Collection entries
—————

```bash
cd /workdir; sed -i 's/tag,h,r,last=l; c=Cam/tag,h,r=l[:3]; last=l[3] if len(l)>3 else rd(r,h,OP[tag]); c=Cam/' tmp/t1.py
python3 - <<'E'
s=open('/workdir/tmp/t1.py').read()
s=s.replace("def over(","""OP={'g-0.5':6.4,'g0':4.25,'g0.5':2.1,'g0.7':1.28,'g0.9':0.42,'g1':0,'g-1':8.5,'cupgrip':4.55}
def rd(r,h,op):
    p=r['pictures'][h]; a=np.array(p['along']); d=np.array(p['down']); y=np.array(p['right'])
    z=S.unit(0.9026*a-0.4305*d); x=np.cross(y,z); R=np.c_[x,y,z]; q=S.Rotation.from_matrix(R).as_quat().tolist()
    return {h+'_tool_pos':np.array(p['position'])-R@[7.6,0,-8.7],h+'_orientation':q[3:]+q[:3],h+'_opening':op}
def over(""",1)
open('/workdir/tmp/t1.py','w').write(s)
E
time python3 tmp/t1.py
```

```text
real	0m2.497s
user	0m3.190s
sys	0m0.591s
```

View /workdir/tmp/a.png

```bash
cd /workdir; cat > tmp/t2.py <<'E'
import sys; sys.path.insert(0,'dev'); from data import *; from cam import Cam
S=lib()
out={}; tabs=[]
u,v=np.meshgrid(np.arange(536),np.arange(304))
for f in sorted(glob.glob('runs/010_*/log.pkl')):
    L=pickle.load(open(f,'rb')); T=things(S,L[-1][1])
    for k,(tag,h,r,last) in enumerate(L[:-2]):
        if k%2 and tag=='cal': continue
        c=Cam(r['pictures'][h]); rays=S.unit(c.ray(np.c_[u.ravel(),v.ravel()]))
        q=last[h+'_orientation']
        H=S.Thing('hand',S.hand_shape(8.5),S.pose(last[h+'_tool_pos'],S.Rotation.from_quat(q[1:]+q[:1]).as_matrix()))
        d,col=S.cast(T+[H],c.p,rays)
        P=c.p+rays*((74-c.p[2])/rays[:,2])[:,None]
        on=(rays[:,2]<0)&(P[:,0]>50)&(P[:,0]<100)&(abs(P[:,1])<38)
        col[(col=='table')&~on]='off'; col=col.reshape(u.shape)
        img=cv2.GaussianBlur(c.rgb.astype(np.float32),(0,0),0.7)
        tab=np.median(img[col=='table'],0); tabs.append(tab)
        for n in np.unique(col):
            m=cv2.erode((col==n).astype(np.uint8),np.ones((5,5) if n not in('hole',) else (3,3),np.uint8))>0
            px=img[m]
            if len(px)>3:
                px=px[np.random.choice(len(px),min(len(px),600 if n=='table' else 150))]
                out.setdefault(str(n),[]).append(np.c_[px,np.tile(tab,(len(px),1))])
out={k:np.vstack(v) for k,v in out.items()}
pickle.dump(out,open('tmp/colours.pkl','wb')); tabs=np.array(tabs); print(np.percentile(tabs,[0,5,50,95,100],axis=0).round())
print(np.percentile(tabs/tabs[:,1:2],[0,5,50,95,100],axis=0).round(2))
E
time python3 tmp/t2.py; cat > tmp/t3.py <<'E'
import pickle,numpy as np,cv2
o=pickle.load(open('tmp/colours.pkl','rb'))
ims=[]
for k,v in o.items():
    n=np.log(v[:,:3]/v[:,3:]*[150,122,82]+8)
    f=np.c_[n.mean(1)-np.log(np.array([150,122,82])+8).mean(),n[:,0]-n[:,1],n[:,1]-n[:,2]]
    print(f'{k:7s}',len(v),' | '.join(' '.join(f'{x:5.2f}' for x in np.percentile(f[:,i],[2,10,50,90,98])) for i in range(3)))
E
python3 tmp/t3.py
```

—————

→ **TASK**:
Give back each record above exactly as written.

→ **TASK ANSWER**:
```bash
cd /workdir; sed -i 's/tag,h,r,last=l; c=Cam/tag,h,r=l[:3]; last=l[3] if len(l)>3 else rd(r,h,OP[tag]); c=Cam/' tmp/t1.py
python3 - <<'E'
s=open('/workdir/tmp/t1.py').read()
s=s.replace("def over(","""OP={'g-0.5':6.4,'g0':4.25,'g0.5':2.1,'g0.7':1.28,'g0.9':0.42,'g1':0,'g-1':8.5,'cupgrip':4.55}
def rd(r,h,op):
    p=r['pictures'][h]; a=np.array(p['along']); d=np.array(p['down']); y=np.array(p['right'])
    z=S.unit(0.9026*a-0.4305*d); x=np.cross(y,z); R=np.c_[x,y,z]; q=S.Rotation.from_matrix(R).as_quat().tolist()
    return {h+'_tool_pos':np.array(p['position'])-R@[7.6,0,-8.7],h+'_orientation':q[3:]+q[:3],h+'_opening':op}
def over(""",1)
open('/workdir/tmp/t1.py','w').write(s)
E
time python3 tmp/t1.py
```

```text
real	0m2.497s
user	0m3.190s
sys	0m0.591s
```

View /workdir/tmp/a.png

```bash
cd /workdir; cat > tmp/t2.py <<'E'
import sys; sys.path.insert(0,'dev'); from data import *; from cam import Cam
S=lib()
out={}; tabs=[]
u,v=np.meshgrid(np.arange(536),np.arange(304))
for f in sorted(glob.glob('runs/010_*/log.pkl')):
    L=pickle.load(open(f,'rb')); T=things(S,L[-1][1])
    for k,(tag,h,r,last) in enumerate(L[:-2]):
        if k%2 and tag=='cal': continue
        c=Cam(r['pictures'][h]); rays=S.unit(c.ray(np.c_[u.ravel(),v.ravel()]))
        q=last[h+'_orientation']
        H=S.Thing('hand',S.hand_shape(8.5),S.pose(last[h+'_tool_pos'],S.Rotation.from_quat(q[1:]+q[:1]).as_matrix()))
        d,col=S.cast(T+[H],c.p,rays)
        P=c.p+rays*((74-c.p[2])/rays[:,2])[:,None]
        on=(rays[:,2]<0)&(P[:,0]>50)&(P[:,0]<100)&(abs(P[:,1])<38)
        col[(col=='table')&~on]='off'; col=col.reshape(u.shape)
        img=cv2.GaussianBlur(c.rgb.astype(np.float32),(0,0),0.7)
        tab=np.median(img[col=='table'],0); tabs.append(tab)
        for n in np.unique(col):
            m=cv2.erode((col==n).astype(np.uint8),np.ones((5,5) if n not in('hole',) else (3,3),np.uint8))>0
            px=img[m]
            if len(px)>3:
                px=px[np.random.choice(len(px),min(len(px),600 if n=='table' else 150))]
                out.setdefault(str(n),[]).append(np.c_[px,np.tile(tab,(len(px),1))])
out={k:np.vstack(v) for k,v in out.items()}
pickle.dump(out,open('tmp/colours.pkl','wb')); tabs=np.array(tabs); print(np.percentile(tabs,[0,5,50,95,100],axis=0).round())
print(np.percentile(tabs/tabs[:,1:2],[0,5,50,95,100],axis=0).round(2))
E
time python3 tmp/t2.py; cat > tmp/t3.py <<'E'
import pickle,numpy as np,cv2
o=pickle.load(open('tmp/colours.pkl','rb'))
ims=[]
for k,v in o.items():
    n=np.log(v[:,:3]/v[:,3:]*[150,122,82]+8)
    f=np.c_[n.mean(1)-np.log(np.array([150,122,82])+8).mean(),n[:,0]-n[:,1],n[:,1]-n[:,2]]
    print(f'{k:7s}',len(v),' | '.join(' '.join(f'{x:5.2f}' for x in np.percentile(f[:,i],[2,10,50,90,98])) for i in range(3)))
E
python3 tmp/t3.py
```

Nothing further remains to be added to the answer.